Dr Gavin Spence is a paediatric orthopaedic surgeon with 24 years’ experience, including working at the top paediatric hospitals in London, such as Great Ormond Street Hospital for Children. In 10 years as a consultant, he performed nearly 4,000 procedures independently and taught as a surgical tutor. In 2019, Dr Spence was voted ‘Trainer of the Year’ by the British Orthopaedic Trainees’ Association. He has recently joined the team at Burjeel Hospital for Advanced Surgery

My toddler is pigeon-toed. It doesn’t bother him, but it does seem to slow him down. Is this something he will need help to fix?

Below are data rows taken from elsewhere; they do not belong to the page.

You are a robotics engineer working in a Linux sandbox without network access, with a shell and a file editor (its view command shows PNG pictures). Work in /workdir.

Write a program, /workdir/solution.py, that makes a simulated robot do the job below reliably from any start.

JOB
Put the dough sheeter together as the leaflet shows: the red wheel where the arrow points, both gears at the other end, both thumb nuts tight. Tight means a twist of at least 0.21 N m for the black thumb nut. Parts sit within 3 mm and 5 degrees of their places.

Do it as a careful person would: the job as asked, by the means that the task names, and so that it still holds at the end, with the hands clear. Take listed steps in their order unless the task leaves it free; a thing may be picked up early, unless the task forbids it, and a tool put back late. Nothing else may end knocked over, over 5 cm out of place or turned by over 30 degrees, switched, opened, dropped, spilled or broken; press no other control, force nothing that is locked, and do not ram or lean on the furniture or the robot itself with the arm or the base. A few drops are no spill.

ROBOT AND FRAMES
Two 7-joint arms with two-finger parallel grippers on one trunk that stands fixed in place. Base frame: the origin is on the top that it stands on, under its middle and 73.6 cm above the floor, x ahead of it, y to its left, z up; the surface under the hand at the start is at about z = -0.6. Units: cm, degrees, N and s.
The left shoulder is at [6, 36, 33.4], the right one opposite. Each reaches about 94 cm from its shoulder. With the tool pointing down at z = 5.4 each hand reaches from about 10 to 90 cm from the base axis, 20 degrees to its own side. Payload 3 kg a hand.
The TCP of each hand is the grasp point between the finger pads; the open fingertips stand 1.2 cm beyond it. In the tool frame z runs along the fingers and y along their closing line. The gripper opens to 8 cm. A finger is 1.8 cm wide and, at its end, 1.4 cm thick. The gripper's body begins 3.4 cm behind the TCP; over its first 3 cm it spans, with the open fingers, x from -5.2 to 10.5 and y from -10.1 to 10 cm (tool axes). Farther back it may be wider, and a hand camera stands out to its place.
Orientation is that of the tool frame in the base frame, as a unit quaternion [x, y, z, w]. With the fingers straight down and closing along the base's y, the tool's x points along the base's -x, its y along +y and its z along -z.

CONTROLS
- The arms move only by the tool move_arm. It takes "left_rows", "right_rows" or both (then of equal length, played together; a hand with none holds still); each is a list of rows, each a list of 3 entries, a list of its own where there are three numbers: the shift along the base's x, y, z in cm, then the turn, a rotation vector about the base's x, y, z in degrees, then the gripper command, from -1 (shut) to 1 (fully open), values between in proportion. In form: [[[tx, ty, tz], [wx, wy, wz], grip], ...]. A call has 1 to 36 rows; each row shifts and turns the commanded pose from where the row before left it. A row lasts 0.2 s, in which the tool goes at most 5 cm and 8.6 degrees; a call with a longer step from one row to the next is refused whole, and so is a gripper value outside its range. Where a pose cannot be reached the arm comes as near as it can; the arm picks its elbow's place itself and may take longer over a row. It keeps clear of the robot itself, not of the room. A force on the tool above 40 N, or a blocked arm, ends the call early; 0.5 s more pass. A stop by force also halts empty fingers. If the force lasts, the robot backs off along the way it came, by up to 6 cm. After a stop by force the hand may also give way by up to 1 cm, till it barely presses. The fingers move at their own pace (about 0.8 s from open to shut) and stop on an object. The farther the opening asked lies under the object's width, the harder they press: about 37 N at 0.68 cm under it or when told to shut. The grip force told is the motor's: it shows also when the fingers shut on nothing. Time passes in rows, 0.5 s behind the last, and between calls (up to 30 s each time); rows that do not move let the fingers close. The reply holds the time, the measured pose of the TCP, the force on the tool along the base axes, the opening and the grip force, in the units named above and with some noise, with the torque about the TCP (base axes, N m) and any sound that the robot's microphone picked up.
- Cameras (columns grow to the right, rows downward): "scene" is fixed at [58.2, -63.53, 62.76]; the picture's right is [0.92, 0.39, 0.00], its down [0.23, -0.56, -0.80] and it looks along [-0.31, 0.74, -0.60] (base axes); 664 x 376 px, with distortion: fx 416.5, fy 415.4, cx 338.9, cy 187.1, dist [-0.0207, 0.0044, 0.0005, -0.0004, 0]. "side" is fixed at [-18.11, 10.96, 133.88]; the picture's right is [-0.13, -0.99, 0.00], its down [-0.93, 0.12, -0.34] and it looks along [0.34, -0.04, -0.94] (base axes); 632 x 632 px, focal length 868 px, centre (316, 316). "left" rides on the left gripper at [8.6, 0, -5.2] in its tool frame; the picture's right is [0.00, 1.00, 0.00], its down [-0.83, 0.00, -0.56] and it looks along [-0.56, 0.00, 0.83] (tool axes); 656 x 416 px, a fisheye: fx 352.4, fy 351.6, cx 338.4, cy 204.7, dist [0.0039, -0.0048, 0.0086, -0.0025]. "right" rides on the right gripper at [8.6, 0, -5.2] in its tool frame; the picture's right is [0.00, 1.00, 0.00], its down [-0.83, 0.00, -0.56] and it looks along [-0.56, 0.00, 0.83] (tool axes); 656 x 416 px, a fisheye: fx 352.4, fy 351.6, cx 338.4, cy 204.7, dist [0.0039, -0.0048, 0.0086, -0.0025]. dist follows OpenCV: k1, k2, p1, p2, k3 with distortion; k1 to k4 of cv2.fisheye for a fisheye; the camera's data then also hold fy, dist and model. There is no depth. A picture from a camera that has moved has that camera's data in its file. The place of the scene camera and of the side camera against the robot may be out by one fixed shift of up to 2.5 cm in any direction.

“Almost certainly this is something he will grow out of. All children are born with feet that point in and they straighten by themselves with time. Orthotics, special shoes, physiotherapy and special diets make no difference, the only thing that works is time.”

My two-year-old is bow legged. It is a family trait from my husband’s side of the family. Is it too late to do something about this?

“It’s definitely not too late! Most children are born bow legged and, like ‘pigeon-toes’, they usually straighten out by themselves with time. There are a few rare exceptions which do need treatment, but we don’t usually start that until age four at the earliest, because usually nature does the job for us. At two years of age, there’s still plenty of time.“

My baby seems to have his head tilted to one side a lot. Is this normal?

“It can be a sign of a condition called torticollis, a shortening of one of the neck muscles. Physiotherapy often cures this. We have to operate rarely. But it can be a warning of other associated problems, in particular hip dislocation, so it is important to get your child checked.”

My three-year-old has flat feet. Does he need insoles?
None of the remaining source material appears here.